Whatever became of Richard Byrne, George’s younger brother, who had fallen for Alice Hickson, only to be rejected? It turns out that not long after Alice had married, Richard married a girl from Kiama named Victoria Gray. Victoria was also the daughter of Irish immigrants, her father from Ulster and her mother from Tyrone, in Northern Ireland. They had seven children, and Victoria died when she was 66, in 1941.

It would seem the flame of romance between Richard and Alice had never been completely extinguished. Alice’s husband William had died in 1939, a few years before Richard’s wife in 1941. In 1943 Richard and Alice finally married, the young sweethearts finally united in old age. Alice’s father John Hickson was still alive when they married and he still disapproved. He died a few years later but it is said that he never forgave his daughter for going against his wishes. It makes one wonder what Richard could possibly have done to arouse such opposition from Alice’s father. The descriptions I have of Richard are of a cheerful man who was successful in his chosen career and caring to those around him. He was also a strong Christian and in fact worked for the Bible Society for many years. 
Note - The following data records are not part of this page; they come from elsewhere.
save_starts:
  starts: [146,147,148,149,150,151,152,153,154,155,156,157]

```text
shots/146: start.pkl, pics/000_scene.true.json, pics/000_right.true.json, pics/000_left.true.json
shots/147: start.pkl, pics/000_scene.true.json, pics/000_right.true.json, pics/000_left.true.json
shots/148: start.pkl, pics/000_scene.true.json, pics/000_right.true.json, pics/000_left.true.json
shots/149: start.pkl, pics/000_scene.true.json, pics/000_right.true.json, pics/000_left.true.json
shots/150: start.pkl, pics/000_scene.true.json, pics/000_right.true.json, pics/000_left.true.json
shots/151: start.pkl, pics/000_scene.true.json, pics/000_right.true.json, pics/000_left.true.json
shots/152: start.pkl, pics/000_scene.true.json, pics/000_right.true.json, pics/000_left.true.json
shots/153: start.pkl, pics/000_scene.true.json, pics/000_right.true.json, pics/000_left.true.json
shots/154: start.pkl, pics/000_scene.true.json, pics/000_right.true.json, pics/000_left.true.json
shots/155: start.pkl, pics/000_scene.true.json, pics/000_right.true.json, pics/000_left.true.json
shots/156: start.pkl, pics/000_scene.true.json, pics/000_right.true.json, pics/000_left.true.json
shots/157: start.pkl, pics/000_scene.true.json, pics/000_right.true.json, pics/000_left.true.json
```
But perhaps John Hickson’s disapproval dated from long before he even met Richard, who tried to woo his daughter. Perhaps it was something that began in the old country, before he left (1866), before Richard was born (1870). John, who was born in Killorglin, knew Richard’s parents George Byrne and Sarah Ruddle. Perhaps a disagreement with George when they had been growing up together was the reason he did not allow his daughter the happiness she longed for withe George’s son so many years later.

My research into our Irish roots will focus chiefly on these two families, the Hicksons and the Byrnes. But I will also touch on Mary Magenity, the convict from northern Ireland, whose daughter Martha married into the Hickson family (John Hickson). She is the only direct ancestral link we have with the convict settlement of Sydney and further afield in the first half of the eighteenth century.